Я смотрела на них обоих и понимала: вот сейчас решается моя судьба.
— Игорь, — сказала я тихо. — Я не вернусь.
Он шагнул ко мне, схватил за руку.
— Аня, не дури! Ты же знаешь, я тебя люблю! Ну не делай глупостей!
— Любишь? — я горько усмехнулась. — Ты даже в смс написал, что мама переживает. Не ты. Мама. Так кого ты любишь, Игорь? Меня или её покой в кресле у окна?
Он опустил глаза. И это молчание стало ответом.
Он ушёл, хлопнув дверью так, что у Светки с полки упала вазочка.
Я сидела долго, глядя в пустоту. Внутри было больно, но легко.
Света села рядом, обняла меня за плечи.
— Ну вот и всё, — сказала она. — Знаешь, иногда свобода пахнет дешевым чаем на чужом диване. Но это лучше, чем роскошная клетка.
Я засмеялась сквозь слёзы.
Через неделю я сняла маленькую комнату в общежитии при детсаду.
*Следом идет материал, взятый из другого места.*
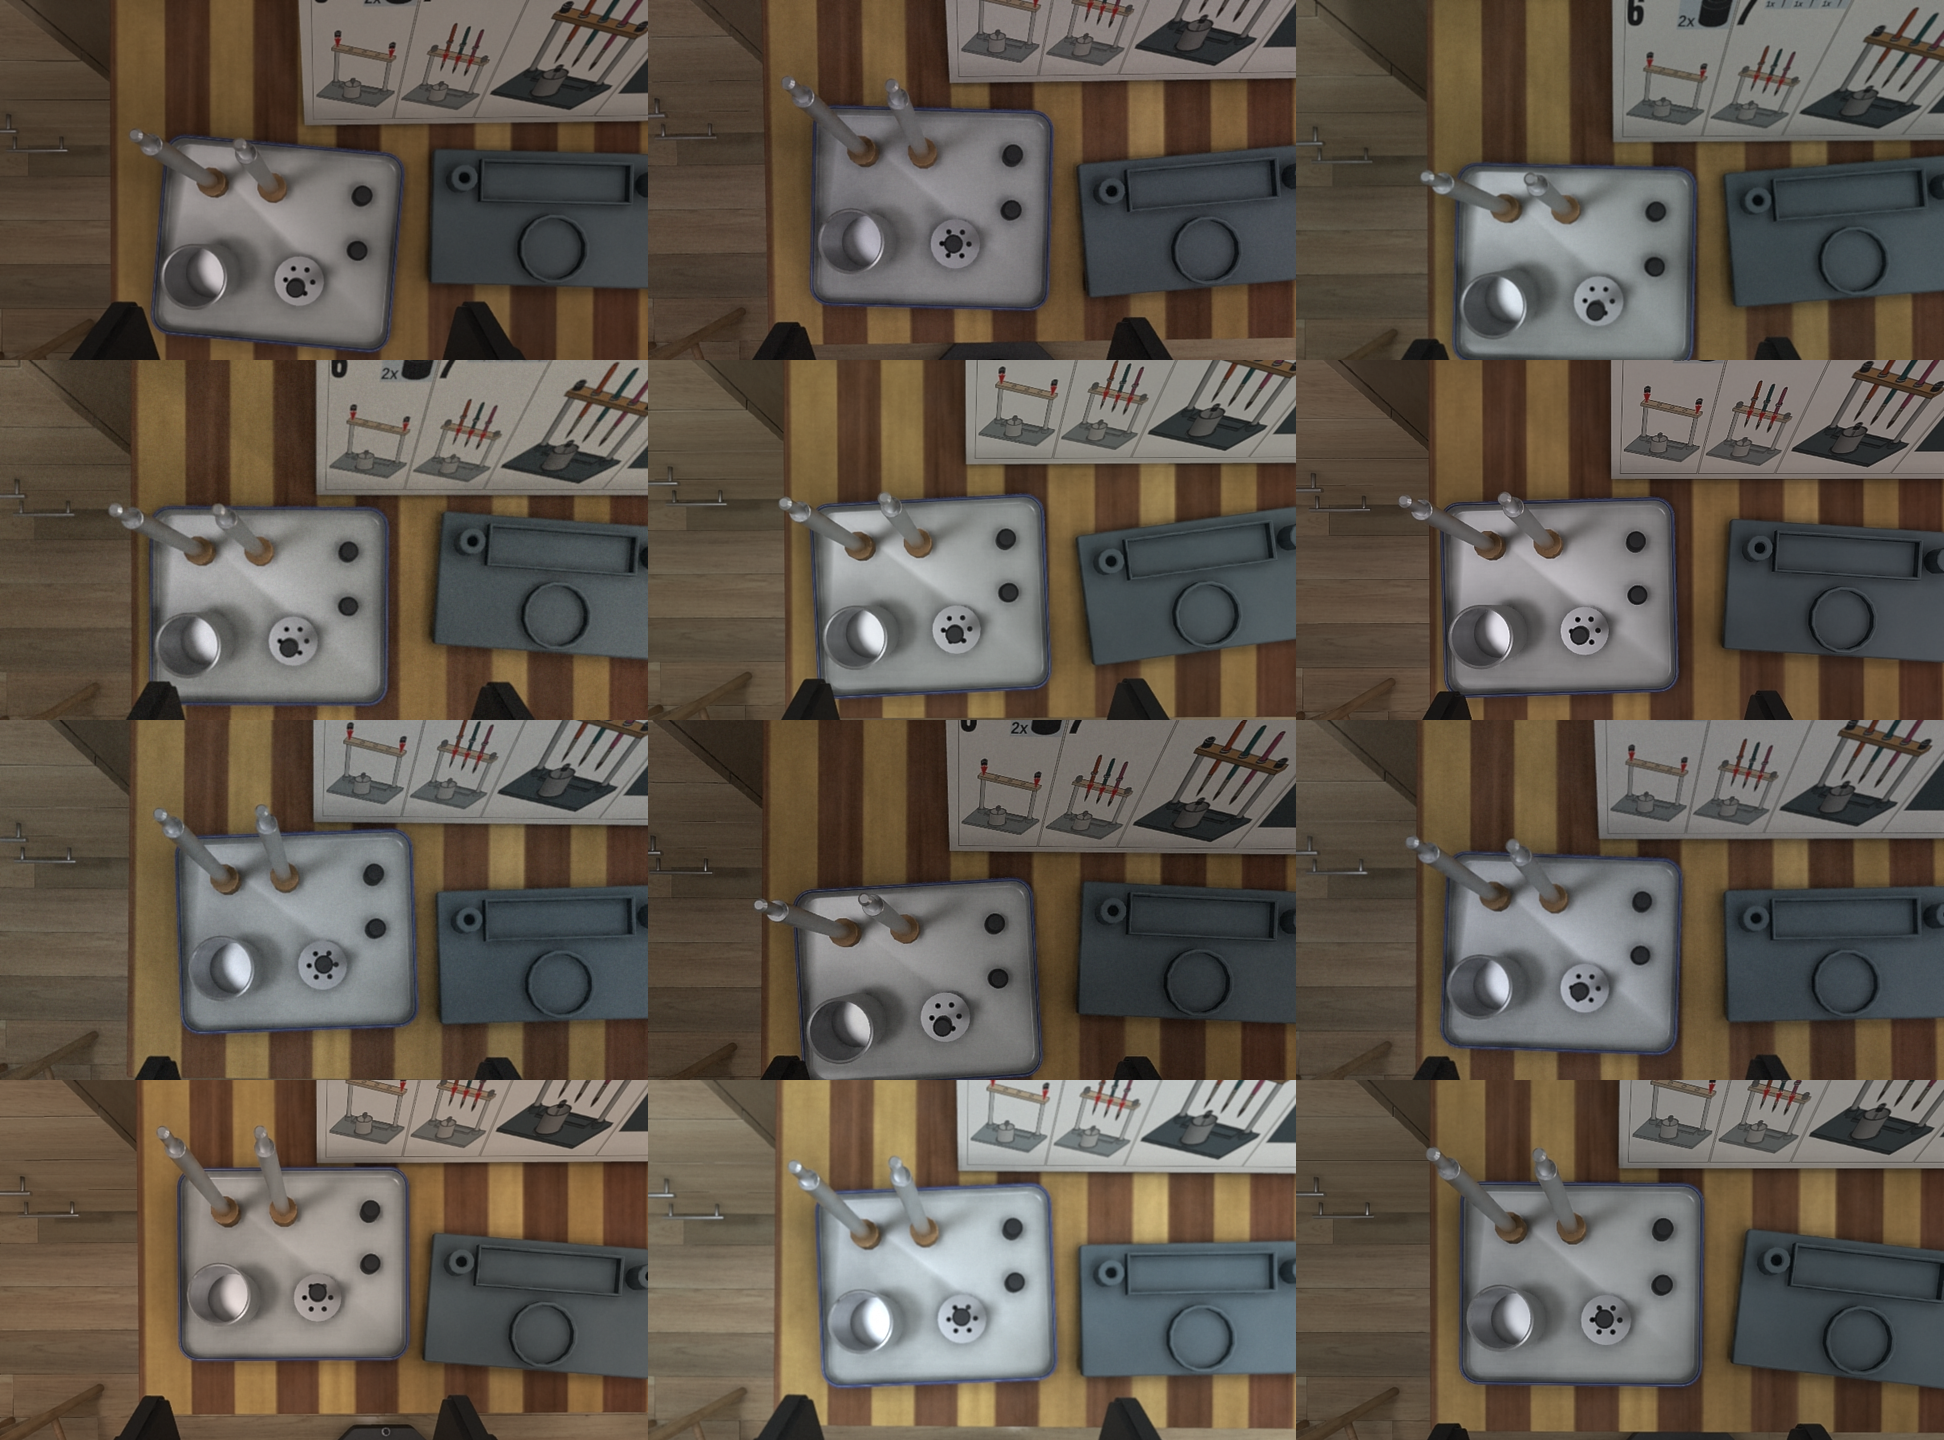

Скромно, но своё. Я вставила в розетку старый ночник, расставила книжки. И впервые за долгое время почувствовала: это мой угол.
Иногда мне всё ещё звонил Игорь. Сообщения были короткие: «Вернись», «Мама просит поговорить», «Ты пожалеешь». Я их не открывала.
И каждый раз, когда телефон вибрировал, я повторяла себе: я больше не никто. Я — я.
Вечером, возвращаясь домой, я остановилась у продуктового. На витрине отражалась я — с растрёпанными волосами, усталой улыбкой, но с прямой спиной.
Я посмотрела на себя и впервые за долгое время подумала: а ведь я живая. И у меня всё впереди.
«Жизнь не может быть постоянной жертвой чужих амбиций» — эта фраза стала моей мантрой.
Я больше не была тенью. Я стала собой.